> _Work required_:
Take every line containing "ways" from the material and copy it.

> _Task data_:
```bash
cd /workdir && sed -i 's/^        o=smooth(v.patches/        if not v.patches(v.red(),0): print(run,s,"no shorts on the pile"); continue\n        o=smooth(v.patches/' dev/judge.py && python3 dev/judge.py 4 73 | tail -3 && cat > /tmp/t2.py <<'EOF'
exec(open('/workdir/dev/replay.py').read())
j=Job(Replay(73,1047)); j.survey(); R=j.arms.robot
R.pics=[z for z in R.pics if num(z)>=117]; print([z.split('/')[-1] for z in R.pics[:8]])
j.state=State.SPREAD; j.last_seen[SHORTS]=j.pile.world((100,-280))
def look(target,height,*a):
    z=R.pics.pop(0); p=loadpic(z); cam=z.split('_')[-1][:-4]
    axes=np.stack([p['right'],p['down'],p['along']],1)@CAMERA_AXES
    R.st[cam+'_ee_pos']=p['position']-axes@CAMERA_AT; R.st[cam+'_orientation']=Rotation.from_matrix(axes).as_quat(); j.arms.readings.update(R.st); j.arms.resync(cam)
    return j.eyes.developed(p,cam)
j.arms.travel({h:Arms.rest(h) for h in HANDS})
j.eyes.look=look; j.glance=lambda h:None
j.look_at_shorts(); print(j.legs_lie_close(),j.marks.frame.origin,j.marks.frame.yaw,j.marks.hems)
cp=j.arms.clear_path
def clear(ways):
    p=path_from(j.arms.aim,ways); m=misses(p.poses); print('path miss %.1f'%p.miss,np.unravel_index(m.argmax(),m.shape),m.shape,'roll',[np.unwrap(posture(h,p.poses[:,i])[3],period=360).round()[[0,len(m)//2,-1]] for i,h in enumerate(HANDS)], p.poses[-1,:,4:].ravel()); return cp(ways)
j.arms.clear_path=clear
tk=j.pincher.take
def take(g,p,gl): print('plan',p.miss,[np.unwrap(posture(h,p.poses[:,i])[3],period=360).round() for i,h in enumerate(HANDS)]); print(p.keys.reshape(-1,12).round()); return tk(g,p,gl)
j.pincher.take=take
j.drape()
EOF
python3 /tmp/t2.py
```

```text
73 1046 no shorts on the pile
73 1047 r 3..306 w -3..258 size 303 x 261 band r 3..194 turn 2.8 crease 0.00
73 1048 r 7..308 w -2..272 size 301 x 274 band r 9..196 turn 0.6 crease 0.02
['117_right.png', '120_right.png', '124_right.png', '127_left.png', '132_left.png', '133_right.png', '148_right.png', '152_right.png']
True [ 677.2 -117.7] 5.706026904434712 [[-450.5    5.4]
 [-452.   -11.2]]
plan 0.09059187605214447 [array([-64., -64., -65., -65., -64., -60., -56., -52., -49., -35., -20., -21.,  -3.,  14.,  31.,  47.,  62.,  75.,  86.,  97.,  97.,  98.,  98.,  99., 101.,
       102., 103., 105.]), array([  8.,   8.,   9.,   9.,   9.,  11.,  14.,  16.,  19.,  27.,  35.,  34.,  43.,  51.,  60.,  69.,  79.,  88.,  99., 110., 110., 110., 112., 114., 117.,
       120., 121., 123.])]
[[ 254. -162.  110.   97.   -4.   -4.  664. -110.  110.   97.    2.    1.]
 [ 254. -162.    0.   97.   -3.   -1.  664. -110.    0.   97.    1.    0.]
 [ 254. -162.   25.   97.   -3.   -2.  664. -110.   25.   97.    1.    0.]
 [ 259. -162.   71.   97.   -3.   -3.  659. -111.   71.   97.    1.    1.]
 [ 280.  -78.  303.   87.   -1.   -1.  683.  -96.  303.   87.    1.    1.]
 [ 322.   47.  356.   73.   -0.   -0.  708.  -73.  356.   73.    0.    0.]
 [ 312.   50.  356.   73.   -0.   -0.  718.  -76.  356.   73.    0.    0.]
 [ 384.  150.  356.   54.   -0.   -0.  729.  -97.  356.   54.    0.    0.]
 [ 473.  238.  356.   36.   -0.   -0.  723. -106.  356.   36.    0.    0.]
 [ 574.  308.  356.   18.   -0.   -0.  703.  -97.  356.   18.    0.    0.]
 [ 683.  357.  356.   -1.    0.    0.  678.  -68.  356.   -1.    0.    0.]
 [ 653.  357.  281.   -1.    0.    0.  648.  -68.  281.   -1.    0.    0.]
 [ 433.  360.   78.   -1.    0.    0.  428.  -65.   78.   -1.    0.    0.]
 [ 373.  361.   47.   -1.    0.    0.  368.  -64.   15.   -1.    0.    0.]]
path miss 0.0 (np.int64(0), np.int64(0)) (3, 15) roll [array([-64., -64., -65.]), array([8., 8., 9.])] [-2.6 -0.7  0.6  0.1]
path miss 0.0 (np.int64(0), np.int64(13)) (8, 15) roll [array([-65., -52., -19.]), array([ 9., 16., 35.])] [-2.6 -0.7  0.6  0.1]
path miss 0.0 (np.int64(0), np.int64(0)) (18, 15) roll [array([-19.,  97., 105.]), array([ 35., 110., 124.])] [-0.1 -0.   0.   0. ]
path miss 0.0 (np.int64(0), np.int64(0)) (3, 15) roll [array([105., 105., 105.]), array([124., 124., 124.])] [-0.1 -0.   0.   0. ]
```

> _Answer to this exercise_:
def clear(ways):
    p=path_from(j.arms.aim,ways); m=misses(p.poses); print('path miss %.1f'%p.miss,np.unravel_index(m.argmax(),m.shape),m.shape,'roll',[np.unwrap(posture(h,p.poses[:,i])[3],period=360).round()[[0,len(m)//2,-1]] for i,h in enumerate(HANDS)], p.poses[-1,:,4:].ravel()); return cp(ways)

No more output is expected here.